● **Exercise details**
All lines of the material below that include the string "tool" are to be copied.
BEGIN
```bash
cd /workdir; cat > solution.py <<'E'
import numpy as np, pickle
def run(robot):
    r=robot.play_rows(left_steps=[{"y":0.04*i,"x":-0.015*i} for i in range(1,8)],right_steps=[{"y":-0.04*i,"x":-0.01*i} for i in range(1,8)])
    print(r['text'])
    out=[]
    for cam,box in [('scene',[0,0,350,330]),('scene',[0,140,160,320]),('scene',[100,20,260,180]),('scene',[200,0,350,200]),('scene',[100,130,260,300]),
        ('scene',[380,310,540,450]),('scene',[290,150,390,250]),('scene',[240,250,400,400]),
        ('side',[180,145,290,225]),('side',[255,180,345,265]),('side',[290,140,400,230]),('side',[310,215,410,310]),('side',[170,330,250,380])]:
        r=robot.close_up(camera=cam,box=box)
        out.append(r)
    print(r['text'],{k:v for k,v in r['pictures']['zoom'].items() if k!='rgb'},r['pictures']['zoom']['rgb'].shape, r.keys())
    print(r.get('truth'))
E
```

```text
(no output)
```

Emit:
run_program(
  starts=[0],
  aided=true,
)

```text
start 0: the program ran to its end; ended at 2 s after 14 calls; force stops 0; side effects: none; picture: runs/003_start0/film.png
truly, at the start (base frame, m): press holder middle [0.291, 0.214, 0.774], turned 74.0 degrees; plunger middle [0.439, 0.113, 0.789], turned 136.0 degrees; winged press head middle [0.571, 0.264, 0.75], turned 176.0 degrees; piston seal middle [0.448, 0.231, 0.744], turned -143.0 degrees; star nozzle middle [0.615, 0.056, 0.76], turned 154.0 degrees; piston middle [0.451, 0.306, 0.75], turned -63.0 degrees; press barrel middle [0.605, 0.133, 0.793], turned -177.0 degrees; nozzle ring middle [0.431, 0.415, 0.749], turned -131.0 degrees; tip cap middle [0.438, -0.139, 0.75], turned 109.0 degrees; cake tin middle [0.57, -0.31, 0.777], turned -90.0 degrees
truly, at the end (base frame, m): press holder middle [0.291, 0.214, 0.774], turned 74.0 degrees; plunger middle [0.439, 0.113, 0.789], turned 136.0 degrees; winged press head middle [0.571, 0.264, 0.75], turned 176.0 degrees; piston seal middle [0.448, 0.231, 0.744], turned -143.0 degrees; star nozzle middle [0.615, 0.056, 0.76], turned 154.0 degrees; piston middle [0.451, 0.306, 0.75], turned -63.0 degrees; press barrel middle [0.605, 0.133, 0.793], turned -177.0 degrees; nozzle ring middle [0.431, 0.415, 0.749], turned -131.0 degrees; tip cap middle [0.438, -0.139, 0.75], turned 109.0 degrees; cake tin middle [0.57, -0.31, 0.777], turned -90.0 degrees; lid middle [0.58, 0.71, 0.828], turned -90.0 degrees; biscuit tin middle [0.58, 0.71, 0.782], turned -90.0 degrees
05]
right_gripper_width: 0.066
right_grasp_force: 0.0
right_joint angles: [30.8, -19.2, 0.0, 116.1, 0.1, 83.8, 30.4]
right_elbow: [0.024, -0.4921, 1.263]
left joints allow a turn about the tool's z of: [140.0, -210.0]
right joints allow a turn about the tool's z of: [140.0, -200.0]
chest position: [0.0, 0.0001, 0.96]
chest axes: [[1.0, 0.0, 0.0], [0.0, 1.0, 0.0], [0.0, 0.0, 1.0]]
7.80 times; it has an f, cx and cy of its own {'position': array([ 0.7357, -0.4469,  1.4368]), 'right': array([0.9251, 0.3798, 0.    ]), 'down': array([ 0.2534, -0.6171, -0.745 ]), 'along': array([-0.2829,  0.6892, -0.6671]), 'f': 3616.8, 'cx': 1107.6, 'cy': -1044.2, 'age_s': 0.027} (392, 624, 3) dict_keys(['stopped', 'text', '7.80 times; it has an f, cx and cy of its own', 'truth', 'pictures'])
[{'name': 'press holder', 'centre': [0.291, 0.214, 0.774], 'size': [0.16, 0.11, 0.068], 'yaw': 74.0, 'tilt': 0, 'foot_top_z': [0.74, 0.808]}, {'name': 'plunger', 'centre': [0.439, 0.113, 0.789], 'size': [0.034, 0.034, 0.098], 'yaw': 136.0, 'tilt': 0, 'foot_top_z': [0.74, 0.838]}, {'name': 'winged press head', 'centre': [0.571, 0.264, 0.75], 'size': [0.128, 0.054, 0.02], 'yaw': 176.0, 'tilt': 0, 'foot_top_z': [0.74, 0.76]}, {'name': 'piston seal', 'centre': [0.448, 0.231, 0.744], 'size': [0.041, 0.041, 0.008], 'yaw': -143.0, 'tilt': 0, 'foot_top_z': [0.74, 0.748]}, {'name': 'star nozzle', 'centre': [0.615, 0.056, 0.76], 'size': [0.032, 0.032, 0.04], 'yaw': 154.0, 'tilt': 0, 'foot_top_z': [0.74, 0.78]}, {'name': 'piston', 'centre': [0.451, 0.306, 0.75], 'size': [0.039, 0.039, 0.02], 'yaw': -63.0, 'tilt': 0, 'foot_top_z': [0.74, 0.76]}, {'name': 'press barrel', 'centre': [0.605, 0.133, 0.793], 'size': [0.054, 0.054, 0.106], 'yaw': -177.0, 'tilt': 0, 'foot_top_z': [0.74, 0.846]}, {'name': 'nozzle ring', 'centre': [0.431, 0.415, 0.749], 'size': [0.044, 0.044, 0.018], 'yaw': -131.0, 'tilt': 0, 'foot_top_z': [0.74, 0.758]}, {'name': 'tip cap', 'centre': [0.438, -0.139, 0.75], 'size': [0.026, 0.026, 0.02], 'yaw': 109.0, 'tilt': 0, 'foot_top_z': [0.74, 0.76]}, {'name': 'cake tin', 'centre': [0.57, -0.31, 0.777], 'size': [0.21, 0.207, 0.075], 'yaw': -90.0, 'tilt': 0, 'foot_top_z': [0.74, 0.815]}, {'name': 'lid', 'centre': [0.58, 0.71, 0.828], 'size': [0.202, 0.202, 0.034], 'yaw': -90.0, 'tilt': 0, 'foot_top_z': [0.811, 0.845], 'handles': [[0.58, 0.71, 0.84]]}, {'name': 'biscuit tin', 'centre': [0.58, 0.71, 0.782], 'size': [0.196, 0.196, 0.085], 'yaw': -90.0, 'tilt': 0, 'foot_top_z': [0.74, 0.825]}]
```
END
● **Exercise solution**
left joints allow a turn about the tool's z of: [140.0, -210.0]
right joints allow a turn about the tool's z of: [140.0, -200.0]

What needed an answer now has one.